I know, I know. It's been a while and at this point, you've decided I've quit Gratitude Friday's all together.
Well, be of good cheer, friends!
Today marks Gratitude Friday's triumphant return!
(Also, I've been binge watching "Merlin" on Netflix, so you might detect a slightly medieval tune to my words.)
(And if you could be so kind as to read them in your head in a British accent, that would be most appreciated.)
(Bless you.)
(Oh! And in case you're wondering "Why Merlin?" It's because the band is playing some song from the show. I was intrigued. It's a lovely song.)
"The word you are looking for is... Anyway..."
Tonight, I bare witness to a miracle. Truly.
Aubrey Kate announced tonight, she is ready to learn to read.

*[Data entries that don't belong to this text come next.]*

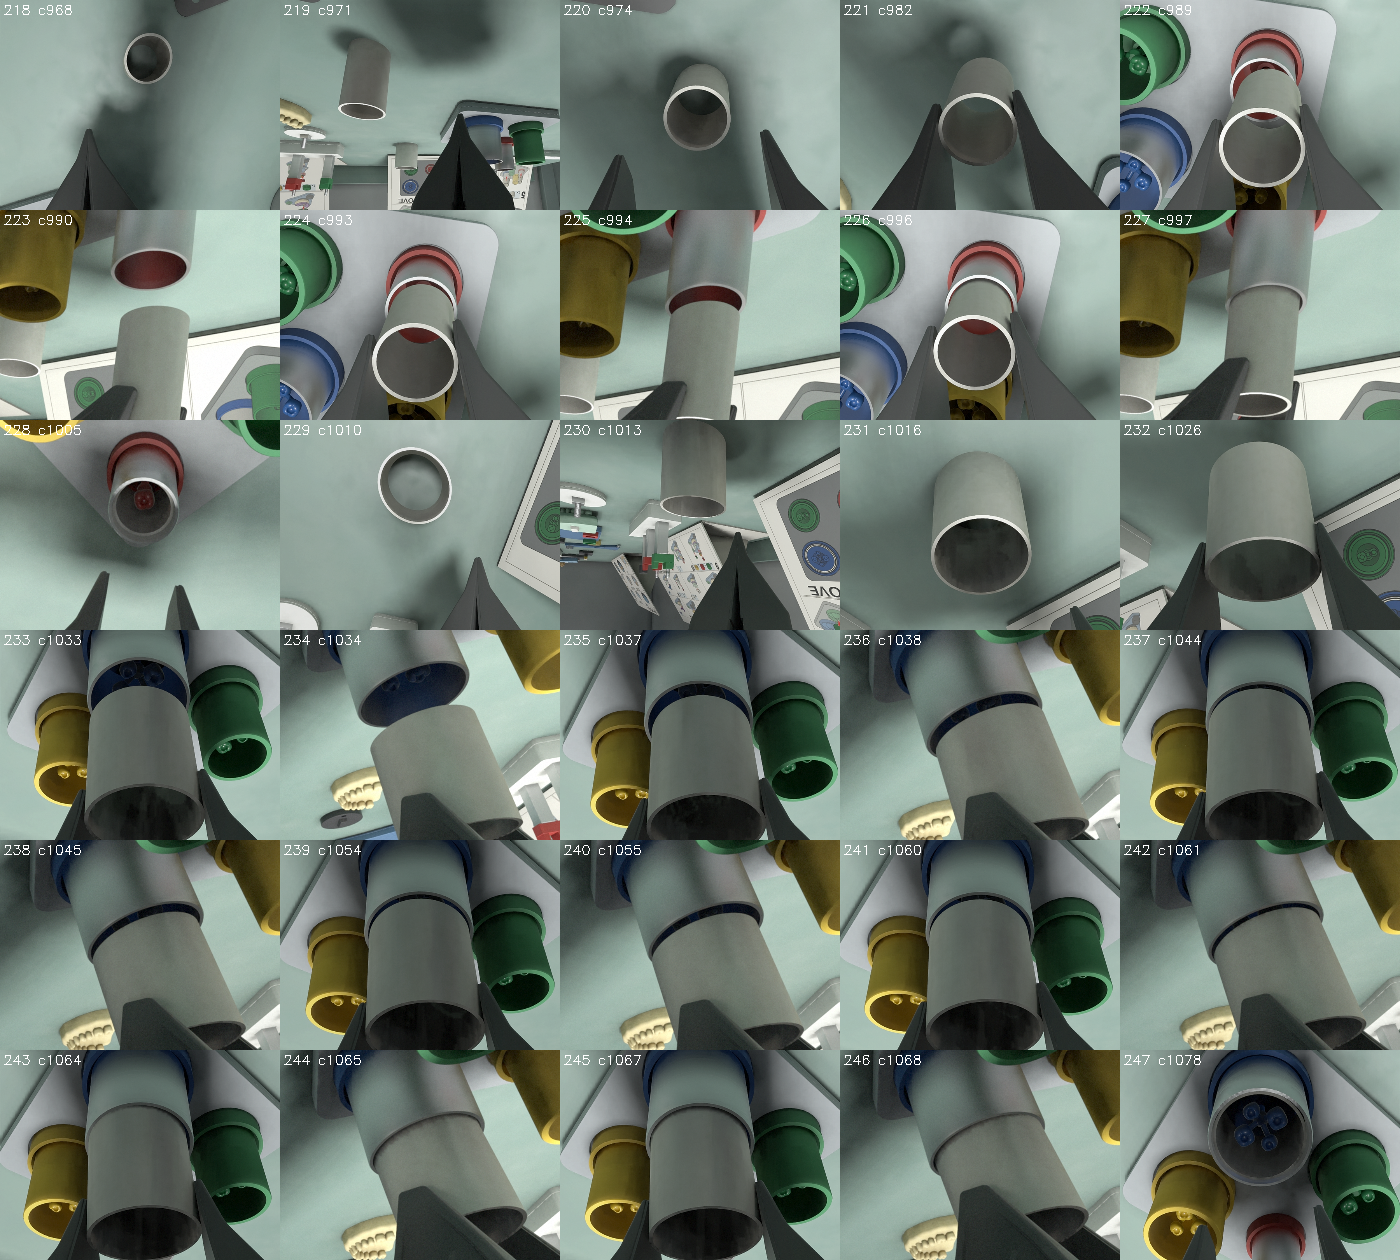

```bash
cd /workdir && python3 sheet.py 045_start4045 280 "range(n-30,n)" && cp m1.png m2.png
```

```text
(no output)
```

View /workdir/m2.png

SHE IS READY TO LEARN TO READ.
Listen, I realize not everyone has a strong-willed child. Maybe a stubborn one. Maybe even a picky one.
Some are tactile. Might not like the seams on their socks (I hear that one a lot when in a discussion about such matters). Some will only drink out of a specific cup. Some will only wear a certain type of shoe.
Others might like only one TV show. Or one book over and over and over. And over.
Mine is all of that.
Well, except for the TV show and book. She loves any and all shows and books.
However, up until tonight, she had decided she never wanted to learn how to read. Dug her heels in and simply refused. Announced if she had to learn to read in kindergarten, she would hate school. And, unfortunately, when she makes such a decision, she's pretty darn serious about it.
We have learned, over these five, long years, once she makes up her mind, we need to allow her the time and space to change it. Decisions have to be her own. Rewards work in the short-term, and by short-term I mean a week. Likely less. Punishments work not at all. No amount of force or the threat of force is going to change her mind.
No, she has trained us (seriously, that's part of the parenting process with a strong-willed child) to be patient.
And pray.
Truthfully, following the teacher conference earlier in the year, realizing the issues she's been facing and might continue to deal with, has been difficult for me. I know, it's not really about me. I get that. But every mother wants the best for her children. And understanding her nature to fight and argue is holding her back from learning, that was a blow.
I fully recognize and accept a strong-will will serve her well as she grows.
But in deciding not to learn how to read? Well, that serves approximately no one well.
Thus, I return to my original statement...I was a witness to a miracle today.
Her announcement IS a miracle. One I've prayed for. And patiently waited for.
Another healing, a love note from my Father, during this season of pruning.
I cannot even begin to express to me how CRAZY excited I was and possibly, I might have cried.
Okay, I totally cried.
Thank you, Father. As always, Your timing is perfect. She is anxious to learn and wants to enter kindergarten reading. Be with us as work with her and guide her into this new and exciting world as a reader. We are so grateful to You for her life, her heart and her strong-will. With this decision from her, we know she will love and enjoy this new adventure! Humbled, Father. We love you.